Dieser Artikel wurde von Alok Jha geschrieben und erschien zuerst auf Guardian.co.uk
Die Nanowissenschaften erweisen sich für die Wissenschaftler als derart mächtiges Instrumentarium, dass sie mittlerweile in sämtlichen Bereichen von der Medizin über die chemische Verfahrenstechnik bis hin zur Weltraumforschung zum Einsatz kommen, um vorhandene Probleme zu lösen.

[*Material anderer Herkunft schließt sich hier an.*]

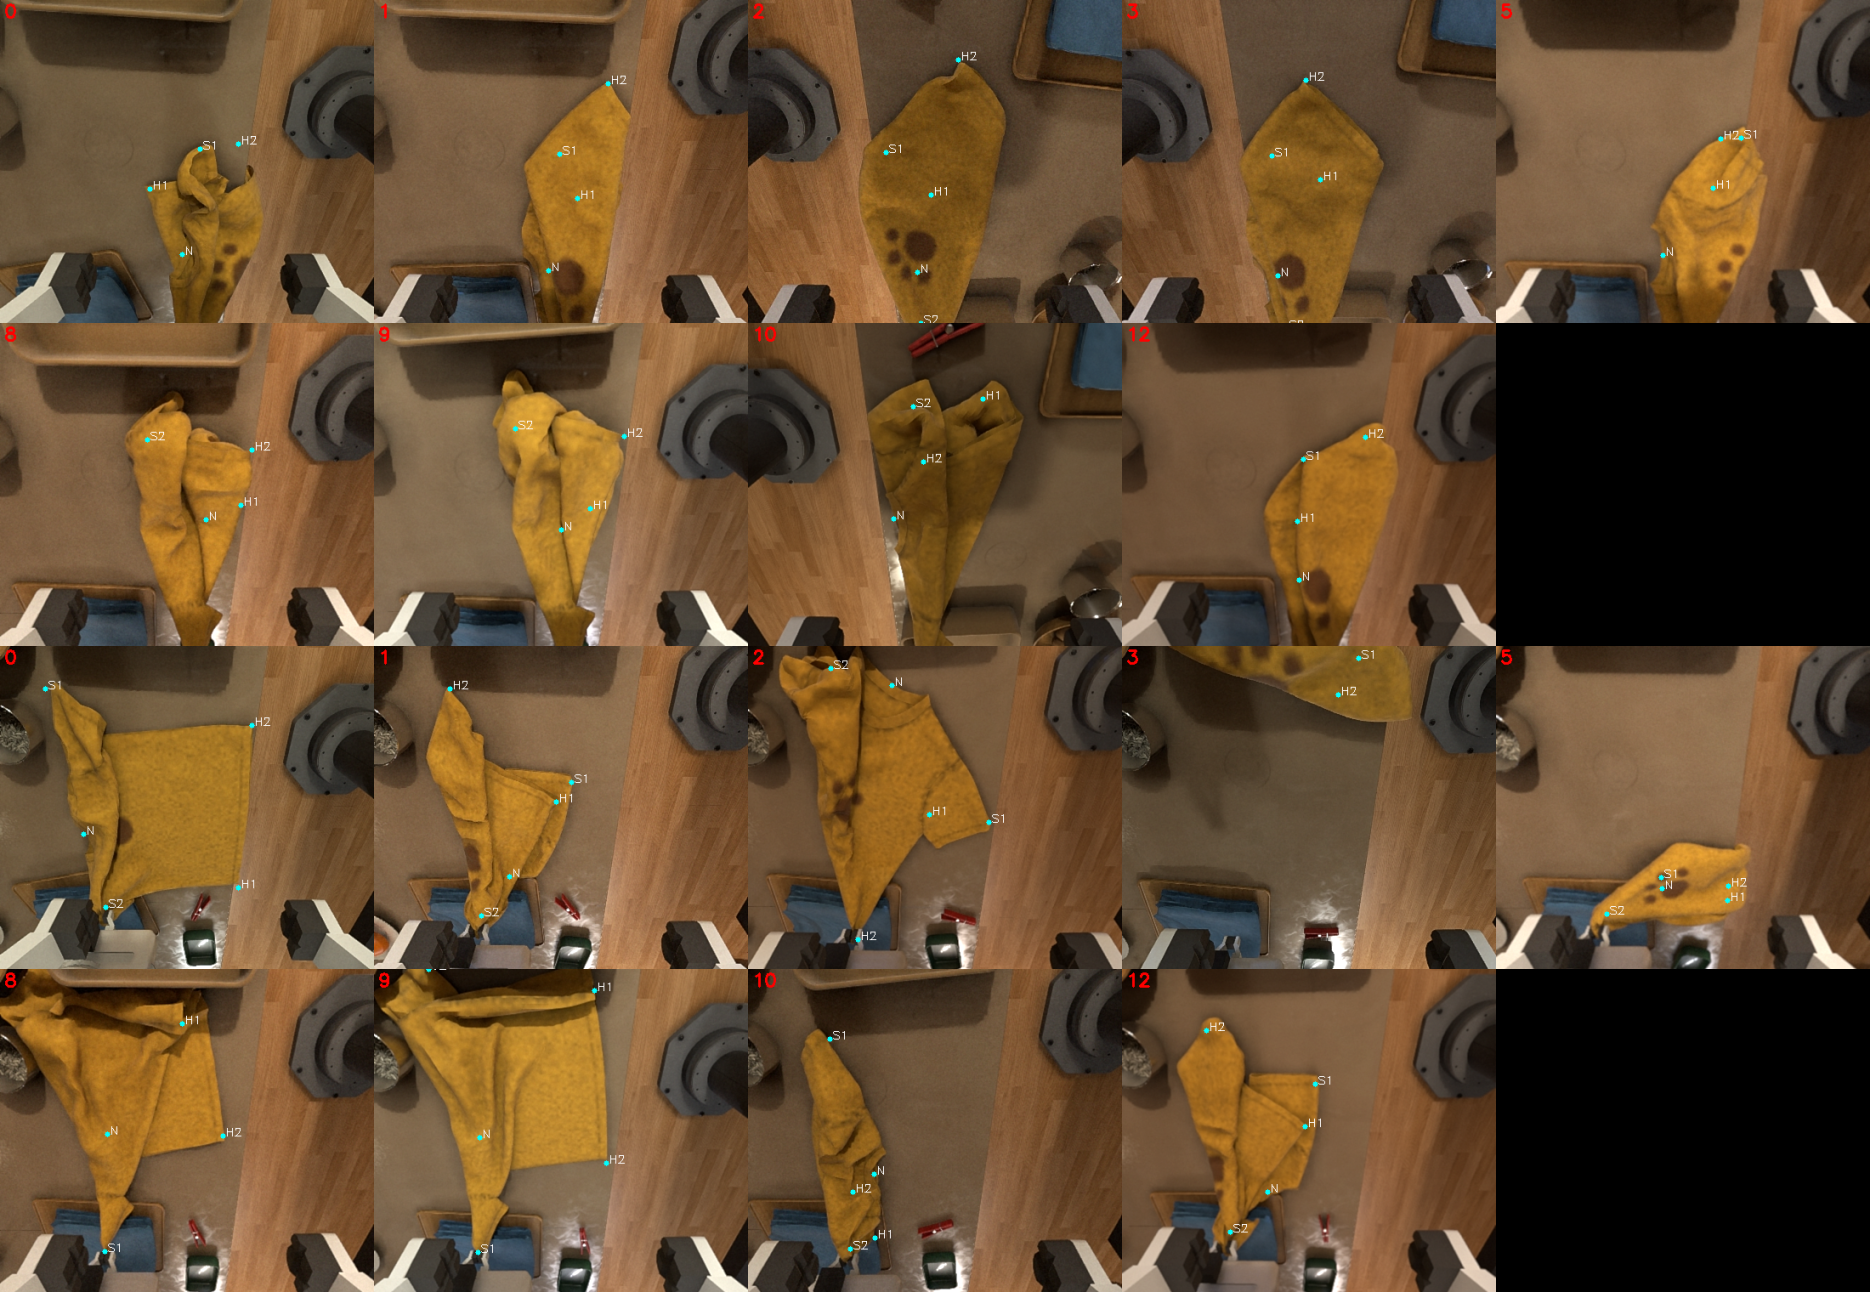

Es begann mit der herausfordernden Ansage eines großen Physikers. Im Jahr 1959 hielt der Nobelpreisträger Richard Feynman einen Vortrag mit dem Titel „There’s plenty of room at the bottom“ (auf Deutsch: Viel Spielraum nach unten), in dem er eine Frage aufwarf: „Rechenmaschinen sind sehr groß und können ganze Räume füllen“, sagte er. „Warum können wir sie nicht ganz klein machen, aus kleinen Drähten, kleinen Bauteilen – und mit klein meine ich klein.“
Seine große Idee bestand darin, existierende Objekte zu miniaturisieren. Sie könnten von Grund auf durch die gezielte Manipulation einzelner Atome oder Moleküle erstellt werden. Mehr als ein halbes Jahrhundert später, würde er möglicherweise nicht wiedererkennen, wie seine Ideen sich in ein mächtiges Instrumentarium für Wissenschaftler verwandelt haben, das heute als Nanotechnologie bezeichnet wird.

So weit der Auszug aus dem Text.